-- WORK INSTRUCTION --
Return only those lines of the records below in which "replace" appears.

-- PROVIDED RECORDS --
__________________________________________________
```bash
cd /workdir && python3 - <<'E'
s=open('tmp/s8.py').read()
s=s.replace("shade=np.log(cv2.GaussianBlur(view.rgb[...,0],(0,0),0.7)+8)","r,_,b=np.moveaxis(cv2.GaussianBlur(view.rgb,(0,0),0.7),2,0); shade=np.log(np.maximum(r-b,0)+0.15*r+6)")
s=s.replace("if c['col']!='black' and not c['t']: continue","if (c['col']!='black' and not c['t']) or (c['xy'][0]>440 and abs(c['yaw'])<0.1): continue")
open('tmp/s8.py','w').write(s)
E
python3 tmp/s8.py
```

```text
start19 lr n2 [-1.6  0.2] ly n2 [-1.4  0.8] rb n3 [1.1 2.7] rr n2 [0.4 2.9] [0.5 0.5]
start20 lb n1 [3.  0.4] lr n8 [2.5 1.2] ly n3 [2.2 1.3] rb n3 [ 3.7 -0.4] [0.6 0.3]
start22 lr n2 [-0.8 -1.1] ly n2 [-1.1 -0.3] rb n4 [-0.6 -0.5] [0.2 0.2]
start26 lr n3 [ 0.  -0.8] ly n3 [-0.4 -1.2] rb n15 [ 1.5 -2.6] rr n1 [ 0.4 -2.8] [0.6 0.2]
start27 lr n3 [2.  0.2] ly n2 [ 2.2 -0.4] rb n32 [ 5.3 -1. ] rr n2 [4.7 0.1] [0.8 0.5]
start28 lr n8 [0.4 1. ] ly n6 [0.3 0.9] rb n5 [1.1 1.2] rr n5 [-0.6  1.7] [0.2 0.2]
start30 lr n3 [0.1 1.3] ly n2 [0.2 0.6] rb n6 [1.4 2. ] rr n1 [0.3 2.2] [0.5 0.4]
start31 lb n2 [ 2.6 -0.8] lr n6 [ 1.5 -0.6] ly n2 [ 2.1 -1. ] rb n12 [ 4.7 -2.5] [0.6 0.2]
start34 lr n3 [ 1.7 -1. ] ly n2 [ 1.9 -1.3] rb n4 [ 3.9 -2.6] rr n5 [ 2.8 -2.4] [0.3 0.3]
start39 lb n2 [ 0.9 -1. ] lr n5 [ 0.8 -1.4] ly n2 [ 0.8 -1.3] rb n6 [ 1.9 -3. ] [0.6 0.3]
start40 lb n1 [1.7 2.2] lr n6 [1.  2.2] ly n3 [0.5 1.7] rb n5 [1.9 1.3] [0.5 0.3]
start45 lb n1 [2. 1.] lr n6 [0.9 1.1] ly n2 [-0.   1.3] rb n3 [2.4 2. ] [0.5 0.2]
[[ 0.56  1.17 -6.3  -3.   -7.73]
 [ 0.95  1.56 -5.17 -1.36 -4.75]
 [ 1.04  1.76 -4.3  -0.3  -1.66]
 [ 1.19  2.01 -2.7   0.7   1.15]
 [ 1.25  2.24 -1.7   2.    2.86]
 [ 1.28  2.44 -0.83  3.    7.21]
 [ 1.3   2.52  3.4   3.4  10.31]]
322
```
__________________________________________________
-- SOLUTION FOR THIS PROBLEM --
s=s.replace("shade=np.log(cv2.GaussianBlur(view.rgb[...,0],(0,0),0.7)+8)","r,_,b=np.moveaxis(cv2.GaussianBlur(view.rgb,(0,0),0.7),2,0); shade=np.log(np.maximum(r-b,0)+0.15*r+6)")
s=s.replace("if c['col']!='black' and not c['t']: continue","if (c['col']!='black' and not c['t']) or (c['xy'][0]>440 and abs(c['yaw'])<0.1): continue")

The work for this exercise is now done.